Я шел по набережной, шел сквозь праздничный пейзаж беспечного на вид средиземноморского города. И не сразу обратил внимание на то, что, поднявшись по очередной лестнице и пройдя террасу над морем, я иду уже не по каменной дорожке, а по доскам.
Город с белыми стенами, кофейнями, деревьями и светофорами отступил вправо. Я на деревянной площади. Графика уходящих из-под ног длинных узких досок делает ее пространство неожиданно протяженным. Обнаженным. Сосредотачивает взгляд на хлыстах тонких, чуть изогнутых фонарных столбов.
Доски подо мной светло-серые, белесые, припорошенные солнечной пылью. Ну а когда оглядываешься назад, доски темнеют, как бы проявляя цвет впитавшегося в них мазута.
Слева – все то же просторное море.
Ощущение неожиданного простора никак не было связано с ощущением пустоты; напротив, возникало чувство странной сгущенности этого пространства.

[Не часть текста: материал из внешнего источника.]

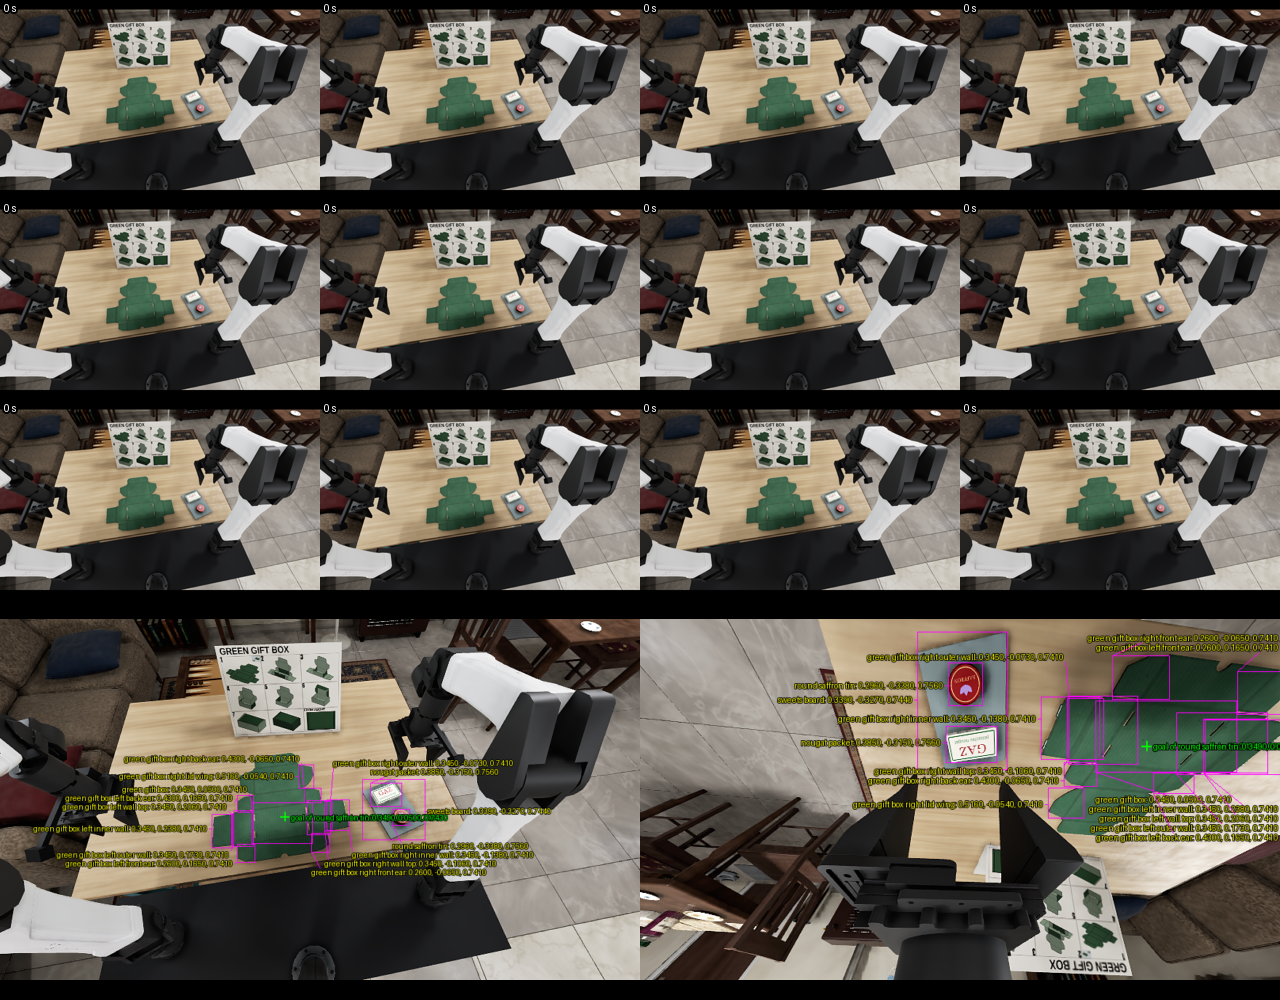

Впереди от берега в море уходили два каменных мола.
Я все еще, по инерции, ждал, когда начнется «старый порт», уже понимая, что я на территории этого порта.
Широкий коридор-канал соединяет море с прямоугольной рукотворной бухтой, куда, надо полагать, заходили корабли. Площадь вокруг бухты окружена громоздкими строениями, хранящими очертания портовых терминалов.
Ну а над бухтой со стороны моря тяжелой буквой Т стоит древняя портовая лебедка. Черная краска на ее металле покрыта белым, как бы соляным, налетом.
Обойдя бывшие портовые постройки, я ступил на такой же деревянный настил следующей площади; она вздувалась в центре пологим холмом, придавленным серыми муляжами каменных валунов. Расположенные на разных уровнях, тонкие стволы фонарей тонут в открытом небе.
…Да нет, вокруг меня по-прежнему все та же прогулочная курортная набережная. В зданиях бывших портовых складов – торговые центры и кофейни, столики которых выставлены наружу. У деревянных перил над морем застыли рыбаки. По теплым доскам у ног рыбаков прогуливаются кошки.
И одновременно это порт. Точнее, память о нем. И именно о том, тель-авивском, построенном в 1938 году, после того как арабы запретили евреям использовать порт в Яффе, то есть заблокировали главную артерию, по которой текла жизнь в еврейские поселения тогдашней Палестины.
Принадлежность этого пространства порту обозначена еще и пузатыми цифрами высотой в полтора-два этажа на стенах бывших терминалов: 8, 12, 4, 11, 13.
Вид этих цифр завораживает.
Служившие когда-то метками портовых сооружений, они легко отделяются от своей первой функции. Становятся просто Цифрами.
Цифрами с их извечной жутью.
То есть изначально цифра была как бы попыткой человека договориться с двумя стихиями, плющившими и корежившими плоть его жизни, – договориться со временем и с пространством. Укротить их. Обретенная человеком способность укладывать в цифру их протяженности должна была создать ощущение их (времени и пространства) подчиненности человеку. Но ощущение это оказалось иллюзорным. Цифра быстро вырвалась на свободу. Сама идея цифры как бы впитала в себя непомерную для рамок человеческой жизни тяжесть времени и пространства, тяжесть каменную (это почти буквально, ибо тяжесть эта ляжет в конце на каждого из нас, меченная двумя бесстрастными цифрами, выбитыми на каменной плите через черточку).
И откуда мне знать, чем отдавались цифры эти на терминалах в сознании евреев, которые с недоверием и надеждой всматривались когда-то с палубы в желтую полоску выжженной земли, пытаясь различить в ней очертания и краски их библейской прародины. Какие были отношения с цифрами у народа, разбросанного по всему миру, народа, имевшего за спиной тысячелетия непрекращающегося усилия оставаться евреями?.. Не приведи бог переводить все это в цифры!